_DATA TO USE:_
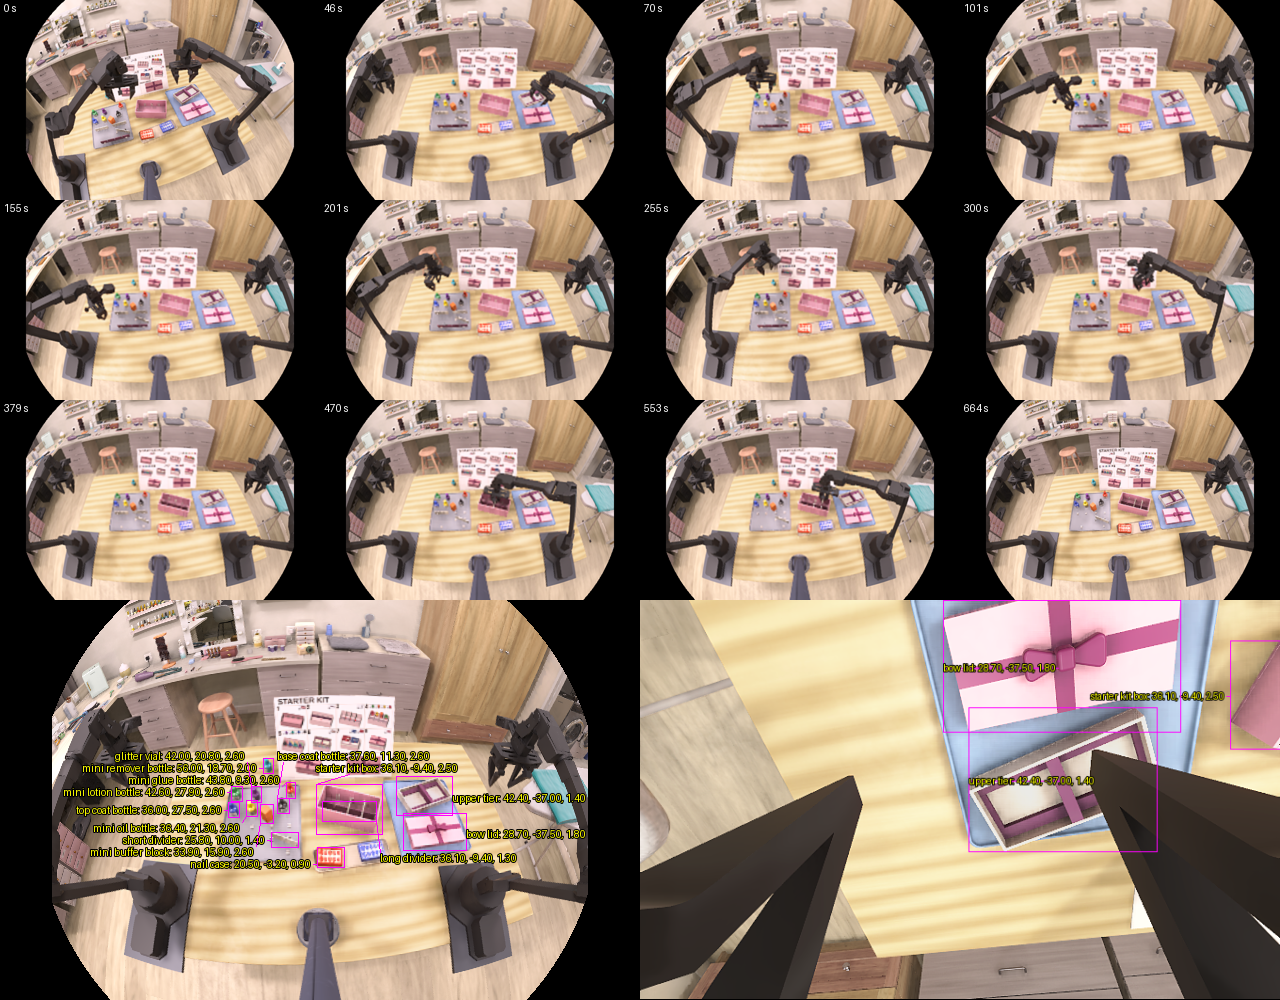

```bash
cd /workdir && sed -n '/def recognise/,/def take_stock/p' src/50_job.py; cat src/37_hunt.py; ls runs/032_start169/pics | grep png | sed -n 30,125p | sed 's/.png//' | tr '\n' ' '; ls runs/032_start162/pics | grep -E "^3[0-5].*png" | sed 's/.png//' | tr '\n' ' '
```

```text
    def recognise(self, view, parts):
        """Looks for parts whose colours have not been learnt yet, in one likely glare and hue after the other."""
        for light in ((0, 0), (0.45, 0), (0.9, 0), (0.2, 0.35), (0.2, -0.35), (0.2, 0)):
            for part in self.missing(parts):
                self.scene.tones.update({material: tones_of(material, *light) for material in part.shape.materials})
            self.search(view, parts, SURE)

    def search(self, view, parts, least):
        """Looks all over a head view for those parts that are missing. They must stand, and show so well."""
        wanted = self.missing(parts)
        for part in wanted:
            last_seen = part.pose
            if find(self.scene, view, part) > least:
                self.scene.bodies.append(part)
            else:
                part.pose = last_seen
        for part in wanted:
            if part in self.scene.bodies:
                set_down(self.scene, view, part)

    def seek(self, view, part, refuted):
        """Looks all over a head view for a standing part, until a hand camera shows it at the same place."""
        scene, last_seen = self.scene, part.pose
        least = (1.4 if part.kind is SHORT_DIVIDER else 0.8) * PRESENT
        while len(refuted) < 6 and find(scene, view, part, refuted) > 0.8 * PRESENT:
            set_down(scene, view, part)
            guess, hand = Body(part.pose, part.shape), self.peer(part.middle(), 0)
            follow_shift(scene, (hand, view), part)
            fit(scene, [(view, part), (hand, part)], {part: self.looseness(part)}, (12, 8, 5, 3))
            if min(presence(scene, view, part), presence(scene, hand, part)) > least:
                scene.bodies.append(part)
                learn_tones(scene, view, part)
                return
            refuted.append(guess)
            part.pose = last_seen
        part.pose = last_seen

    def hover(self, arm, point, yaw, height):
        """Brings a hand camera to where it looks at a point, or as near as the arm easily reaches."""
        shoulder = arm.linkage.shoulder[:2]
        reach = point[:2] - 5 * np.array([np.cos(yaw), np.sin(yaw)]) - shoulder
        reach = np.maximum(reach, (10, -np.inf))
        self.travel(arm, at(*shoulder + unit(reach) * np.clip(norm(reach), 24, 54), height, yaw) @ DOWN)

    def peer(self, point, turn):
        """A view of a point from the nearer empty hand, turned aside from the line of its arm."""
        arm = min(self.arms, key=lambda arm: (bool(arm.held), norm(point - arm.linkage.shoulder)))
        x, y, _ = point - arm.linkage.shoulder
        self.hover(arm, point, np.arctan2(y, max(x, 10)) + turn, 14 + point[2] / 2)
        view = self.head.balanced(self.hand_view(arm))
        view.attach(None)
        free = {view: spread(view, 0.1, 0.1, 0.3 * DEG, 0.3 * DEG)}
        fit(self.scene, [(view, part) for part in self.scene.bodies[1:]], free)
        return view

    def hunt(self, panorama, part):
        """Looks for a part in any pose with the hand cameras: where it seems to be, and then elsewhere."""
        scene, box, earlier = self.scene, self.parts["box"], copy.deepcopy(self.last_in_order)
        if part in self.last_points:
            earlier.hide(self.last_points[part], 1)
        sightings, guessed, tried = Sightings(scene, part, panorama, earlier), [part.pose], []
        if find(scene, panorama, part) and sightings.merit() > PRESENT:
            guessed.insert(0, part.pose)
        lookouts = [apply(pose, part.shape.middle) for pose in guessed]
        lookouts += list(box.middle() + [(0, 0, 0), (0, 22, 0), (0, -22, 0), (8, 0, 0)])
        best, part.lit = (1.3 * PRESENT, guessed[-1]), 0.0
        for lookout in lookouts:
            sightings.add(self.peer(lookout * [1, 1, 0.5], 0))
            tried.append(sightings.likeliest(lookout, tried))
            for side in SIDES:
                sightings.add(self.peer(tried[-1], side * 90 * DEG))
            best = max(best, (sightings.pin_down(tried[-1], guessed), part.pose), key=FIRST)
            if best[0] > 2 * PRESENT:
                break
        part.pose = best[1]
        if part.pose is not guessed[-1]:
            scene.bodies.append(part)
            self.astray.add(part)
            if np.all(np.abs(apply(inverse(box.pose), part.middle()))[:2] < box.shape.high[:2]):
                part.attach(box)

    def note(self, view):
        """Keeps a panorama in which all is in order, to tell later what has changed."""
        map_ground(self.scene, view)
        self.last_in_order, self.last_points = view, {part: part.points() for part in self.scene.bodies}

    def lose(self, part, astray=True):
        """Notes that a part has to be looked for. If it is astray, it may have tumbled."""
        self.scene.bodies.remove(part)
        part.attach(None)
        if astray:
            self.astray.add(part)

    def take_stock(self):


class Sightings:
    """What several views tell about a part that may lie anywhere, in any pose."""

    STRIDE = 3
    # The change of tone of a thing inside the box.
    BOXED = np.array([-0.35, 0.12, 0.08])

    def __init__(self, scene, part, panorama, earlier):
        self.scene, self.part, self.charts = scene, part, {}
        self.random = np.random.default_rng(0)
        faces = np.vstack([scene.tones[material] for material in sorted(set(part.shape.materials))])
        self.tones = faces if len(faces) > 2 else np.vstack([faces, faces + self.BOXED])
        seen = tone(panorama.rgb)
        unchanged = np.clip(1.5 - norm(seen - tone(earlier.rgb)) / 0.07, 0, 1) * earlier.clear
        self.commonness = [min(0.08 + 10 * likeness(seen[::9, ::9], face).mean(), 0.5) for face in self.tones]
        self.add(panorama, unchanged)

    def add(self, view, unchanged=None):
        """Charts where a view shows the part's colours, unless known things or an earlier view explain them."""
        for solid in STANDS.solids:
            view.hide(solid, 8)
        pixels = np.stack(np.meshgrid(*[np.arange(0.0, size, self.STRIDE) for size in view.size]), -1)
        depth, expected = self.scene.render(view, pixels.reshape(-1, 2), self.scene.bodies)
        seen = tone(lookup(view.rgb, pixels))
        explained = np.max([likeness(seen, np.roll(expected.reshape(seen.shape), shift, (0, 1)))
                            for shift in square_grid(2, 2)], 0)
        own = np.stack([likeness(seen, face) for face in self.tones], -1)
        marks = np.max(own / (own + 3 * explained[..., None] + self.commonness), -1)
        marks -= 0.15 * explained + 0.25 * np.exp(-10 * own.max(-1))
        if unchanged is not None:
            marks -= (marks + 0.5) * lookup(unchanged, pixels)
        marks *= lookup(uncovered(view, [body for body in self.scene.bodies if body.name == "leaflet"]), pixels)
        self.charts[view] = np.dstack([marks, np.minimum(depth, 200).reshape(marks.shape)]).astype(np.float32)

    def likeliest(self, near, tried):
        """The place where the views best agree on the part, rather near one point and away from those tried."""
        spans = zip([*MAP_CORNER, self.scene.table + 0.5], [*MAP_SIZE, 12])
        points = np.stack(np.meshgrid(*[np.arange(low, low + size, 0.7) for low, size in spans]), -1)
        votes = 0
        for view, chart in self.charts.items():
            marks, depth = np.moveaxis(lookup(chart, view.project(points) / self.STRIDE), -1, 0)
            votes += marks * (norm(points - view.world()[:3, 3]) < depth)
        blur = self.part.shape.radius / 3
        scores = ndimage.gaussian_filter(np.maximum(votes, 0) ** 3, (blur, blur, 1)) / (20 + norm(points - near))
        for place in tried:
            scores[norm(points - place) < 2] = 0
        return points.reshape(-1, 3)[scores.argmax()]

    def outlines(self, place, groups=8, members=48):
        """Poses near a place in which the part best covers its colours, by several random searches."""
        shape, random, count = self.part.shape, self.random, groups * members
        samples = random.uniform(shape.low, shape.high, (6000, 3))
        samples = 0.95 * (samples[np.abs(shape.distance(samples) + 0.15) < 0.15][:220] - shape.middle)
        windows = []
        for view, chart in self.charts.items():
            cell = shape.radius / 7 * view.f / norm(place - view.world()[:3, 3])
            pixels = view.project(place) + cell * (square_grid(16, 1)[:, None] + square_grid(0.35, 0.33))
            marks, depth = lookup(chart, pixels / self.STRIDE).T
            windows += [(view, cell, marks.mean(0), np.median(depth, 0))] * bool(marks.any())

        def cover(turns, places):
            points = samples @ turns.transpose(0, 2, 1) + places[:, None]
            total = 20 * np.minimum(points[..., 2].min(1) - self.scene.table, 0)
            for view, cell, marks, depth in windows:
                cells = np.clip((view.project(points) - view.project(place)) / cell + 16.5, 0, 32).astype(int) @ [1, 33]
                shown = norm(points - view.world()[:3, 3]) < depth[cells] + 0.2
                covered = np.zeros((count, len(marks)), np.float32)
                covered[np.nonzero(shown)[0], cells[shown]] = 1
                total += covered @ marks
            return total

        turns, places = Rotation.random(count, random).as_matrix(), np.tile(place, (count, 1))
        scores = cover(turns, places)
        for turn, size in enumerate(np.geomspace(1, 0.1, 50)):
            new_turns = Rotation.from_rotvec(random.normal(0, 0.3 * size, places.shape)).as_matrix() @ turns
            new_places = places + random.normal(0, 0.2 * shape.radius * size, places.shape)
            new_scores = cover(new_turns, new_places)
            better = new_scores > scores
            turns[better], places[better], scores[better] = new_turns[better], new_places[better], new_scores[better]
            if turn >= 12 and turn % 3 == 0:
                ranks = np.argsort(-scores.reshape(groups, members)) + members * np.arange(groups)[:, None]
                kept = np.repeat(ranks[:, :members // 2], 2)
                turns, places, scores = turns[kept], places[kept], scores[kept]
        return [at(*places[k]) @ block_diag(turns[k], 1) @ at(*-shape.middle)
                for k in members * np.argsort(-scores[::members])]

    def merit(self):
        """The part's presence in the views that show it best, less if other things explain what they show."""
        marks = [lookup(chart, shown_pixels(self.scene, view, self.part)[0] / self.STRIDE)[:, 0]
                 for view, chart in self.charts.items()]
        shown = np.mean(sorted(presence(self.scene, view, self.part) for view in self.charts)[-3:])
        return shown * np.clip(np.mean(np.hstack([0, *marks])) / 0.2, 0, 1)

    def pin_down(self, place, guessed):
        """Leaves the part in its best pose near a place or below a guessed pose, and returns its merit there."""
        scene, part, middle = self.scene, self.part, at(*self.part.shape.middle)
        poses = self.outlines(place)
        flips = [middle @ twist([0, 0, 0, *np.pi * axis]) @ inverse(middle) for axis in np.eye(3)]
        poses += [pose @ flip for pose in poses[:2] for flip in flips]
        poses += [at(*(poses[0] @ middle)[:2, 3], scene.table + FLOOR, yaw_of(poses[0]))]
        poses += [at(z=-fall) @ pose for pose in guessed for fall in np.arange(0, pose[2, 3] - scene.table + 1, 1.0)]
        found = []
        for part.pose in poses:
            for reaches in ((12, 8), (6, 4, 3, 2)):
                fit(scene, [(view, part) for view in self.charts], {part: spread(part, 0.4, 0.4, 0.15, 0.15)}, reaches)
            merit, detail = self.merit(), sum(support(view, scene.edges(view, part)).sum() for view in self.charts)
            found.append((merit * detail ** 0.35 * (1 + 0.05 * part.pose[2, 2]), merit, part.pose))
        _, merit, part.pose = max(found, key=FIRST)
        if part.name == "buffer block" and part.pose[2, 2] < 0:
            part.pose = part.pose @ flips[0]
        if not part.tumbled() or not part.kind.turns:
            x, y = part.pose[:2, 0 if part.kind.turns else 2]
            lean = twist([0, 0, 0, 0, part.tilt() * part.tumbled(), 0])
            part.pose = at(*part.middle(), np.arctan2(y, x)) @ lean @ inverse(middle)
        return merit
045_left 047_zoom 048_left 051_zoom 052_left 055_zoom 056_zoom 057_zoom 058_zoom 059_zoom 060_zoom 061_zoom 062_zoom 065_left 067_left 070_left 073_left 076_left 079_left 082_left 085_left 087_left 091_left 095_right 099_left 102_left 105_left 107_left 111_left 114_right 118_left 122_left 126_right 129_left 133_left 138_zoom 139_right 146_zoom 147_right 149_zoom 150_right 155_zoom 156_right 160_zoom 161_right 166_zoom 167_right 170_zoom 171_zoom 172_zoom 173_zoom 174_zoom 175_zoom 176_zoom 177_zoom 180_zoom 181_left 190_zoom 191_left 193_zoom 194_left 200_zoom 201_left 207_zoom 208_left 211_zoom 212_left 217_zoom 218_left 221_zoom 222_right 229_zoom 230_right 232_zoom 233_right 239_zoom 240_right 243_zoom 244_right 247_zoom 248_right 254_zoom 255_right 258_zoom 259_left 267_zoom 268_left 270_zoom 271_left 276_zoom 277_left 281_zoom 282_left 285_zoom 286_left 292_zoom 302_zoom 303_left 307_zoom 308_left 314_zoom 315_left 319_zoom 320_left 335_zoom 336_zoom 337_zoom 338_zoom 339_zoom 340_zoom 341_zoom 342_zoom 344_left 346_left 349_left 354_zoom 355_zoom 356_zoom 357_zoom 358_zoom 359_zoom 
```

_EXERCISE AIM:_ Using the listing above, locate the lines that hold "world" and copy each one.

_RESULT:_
            votes += marks * (norm(points - view.world()[:3, 3]) < depth)
            cell = shape.radius / 7 * view.f / norm(place - view.world()[:3, 3])
                shown = norm(points - view.world()[:3, 3]) < depth[cells] + 0.2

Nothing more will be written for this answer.